Movies with a mental illness subtext always have a glib grasp of their malady, but our writer-director team keep that in the background, minimizing this common shortcoming.
Milo Gibson, brother of co-director Louie — both of them sons of Oscar-winner Mel Gibson — shows us the fears of a man out of his element, struggling to keep it together but increasingly frazzled and paranoid about his role as family provider and protector.
Mahendru manages a subtle enough version of wife Alice’s mental struggles. Michael Cudlitz plays a neighbor who reminds us that not everyone who uses firearms is a nut, and allows us to underestimate him with a performance of sober depth.

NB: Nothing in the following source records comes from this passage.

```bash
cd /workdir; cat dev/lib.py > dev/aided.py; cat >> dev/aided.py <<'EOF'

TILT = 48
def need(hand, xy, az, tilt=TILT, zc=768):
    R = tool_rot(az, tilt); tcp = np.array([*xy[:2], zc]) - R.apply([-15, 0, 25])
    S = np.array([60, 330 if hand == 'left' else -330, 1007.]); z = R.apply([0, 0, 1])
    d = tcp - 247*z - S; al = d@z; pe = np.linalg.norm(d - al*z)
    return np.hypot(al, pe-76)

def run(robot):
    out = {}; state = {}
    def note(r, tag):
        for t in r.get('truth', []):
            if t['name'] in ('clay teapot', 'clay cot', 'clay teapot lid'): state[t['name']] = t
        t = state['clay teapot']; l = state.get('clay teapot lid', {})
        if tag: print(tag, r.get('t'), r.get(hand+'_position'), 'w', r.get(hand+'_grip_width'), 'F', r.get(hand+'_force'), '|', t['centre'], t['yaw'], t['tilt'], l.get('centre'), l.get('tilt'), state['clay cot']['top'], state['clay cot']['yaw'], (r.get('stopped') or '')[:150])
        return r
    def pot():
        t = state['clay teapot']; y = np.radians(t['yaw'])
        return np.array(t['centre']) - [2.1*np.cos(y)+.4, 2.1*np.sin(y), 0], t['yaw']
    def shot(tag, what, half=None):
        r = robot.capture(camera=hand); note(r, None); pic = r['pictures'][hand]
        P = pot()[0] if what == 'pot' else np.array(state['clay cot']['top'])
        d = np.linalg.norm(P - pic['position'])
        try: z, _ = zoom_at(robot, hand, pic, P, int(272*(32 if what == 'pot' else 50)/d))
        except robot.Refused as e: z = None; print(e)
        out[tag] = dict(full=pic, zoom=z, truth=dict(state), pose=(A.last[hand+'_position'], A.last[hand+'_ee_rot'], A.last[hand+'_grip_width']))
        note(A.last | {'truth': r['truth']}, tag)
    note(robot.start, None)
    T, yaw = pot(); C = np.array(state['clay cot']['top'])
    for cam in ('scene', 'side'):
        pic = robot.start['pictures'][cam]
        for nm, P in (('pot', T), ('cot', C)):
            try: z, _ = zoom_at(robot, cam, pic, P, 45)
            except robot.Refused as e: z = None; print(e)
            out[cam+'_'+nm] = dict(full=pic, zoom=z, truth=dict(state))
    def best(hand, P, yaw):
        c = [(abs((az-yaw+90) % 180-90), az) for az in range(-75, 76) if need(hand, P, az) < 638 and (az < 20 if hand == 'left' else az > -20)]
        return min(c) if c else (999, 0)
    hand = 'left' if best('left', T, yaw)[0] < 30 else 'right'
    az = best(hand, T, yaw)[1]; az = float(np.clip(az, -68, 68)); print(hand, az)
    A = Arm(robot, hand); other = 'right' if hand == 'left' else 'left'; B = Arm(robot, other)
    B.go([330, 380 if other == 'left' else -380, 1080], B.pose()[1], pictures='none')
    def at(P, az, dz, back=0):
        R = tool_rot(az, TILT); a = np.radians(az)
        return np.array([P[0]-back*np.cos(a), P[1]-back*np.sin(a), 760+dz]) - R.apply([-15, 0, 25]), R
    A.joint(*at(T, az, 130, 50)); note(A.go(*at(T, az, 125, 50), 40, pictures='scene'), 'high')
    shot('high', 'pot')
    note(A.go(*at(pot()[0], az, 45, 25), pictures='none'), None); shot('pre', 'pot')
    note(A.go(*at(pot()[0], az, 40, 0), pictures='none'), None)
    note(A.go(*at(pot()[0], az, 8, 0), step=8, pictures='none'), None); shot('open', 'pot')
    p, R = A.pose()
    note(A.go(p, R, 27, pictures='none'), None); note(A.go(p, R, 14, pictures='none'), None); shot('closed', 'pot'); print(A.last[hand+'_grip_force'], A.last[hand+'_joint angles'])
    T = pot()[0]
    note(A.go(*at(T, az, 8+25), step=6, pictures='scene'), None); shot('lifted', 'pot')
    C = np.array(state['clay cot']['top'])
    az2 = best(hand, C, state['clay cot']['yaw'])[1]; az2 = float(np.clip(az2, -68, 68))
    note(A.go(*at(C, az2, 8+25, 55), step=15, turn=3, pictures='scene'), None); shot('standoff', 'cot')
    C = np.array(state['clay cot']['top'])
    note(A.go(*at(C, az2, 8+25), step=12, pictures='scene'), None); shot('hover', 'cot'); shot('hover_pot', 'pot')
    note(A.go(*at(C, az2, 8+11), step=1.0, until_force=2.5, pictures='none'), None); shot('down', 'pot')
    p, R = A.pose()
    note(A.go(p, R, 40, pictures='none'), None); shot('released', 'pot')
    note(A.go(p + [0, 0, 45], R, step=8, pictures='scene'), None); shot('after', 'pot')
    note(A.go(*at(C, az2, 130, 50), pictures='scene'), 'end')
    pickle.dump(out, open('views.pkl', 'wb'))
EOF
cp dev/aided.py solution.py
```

But young Kolker, of TV’s “Shooter” and “Agents of S.H.I.E.L.D” is our guide into the psyche of a tween trying to turn into a teen amongst the other kids in this world. Riley makes her own mistakes, flunks her own tests, comes to her own conclusions and might very well have her own mental issues thanks to the consequences of her family’s move, her father’s actions and her own response to them. And Kolker lets us see it all, and read just what is sinking in, what her next wrong move might be with us worried for her all along the way.
Rating: unrated, violence, teen drinking, profanity
Cast: Milo Gibson, Lexy Kolker, Annet Mahendru and Michael Cudlitz
Credits: Scripted and directed by Joe Dietsch and Louie Gibson A Samuel Goldwyn release.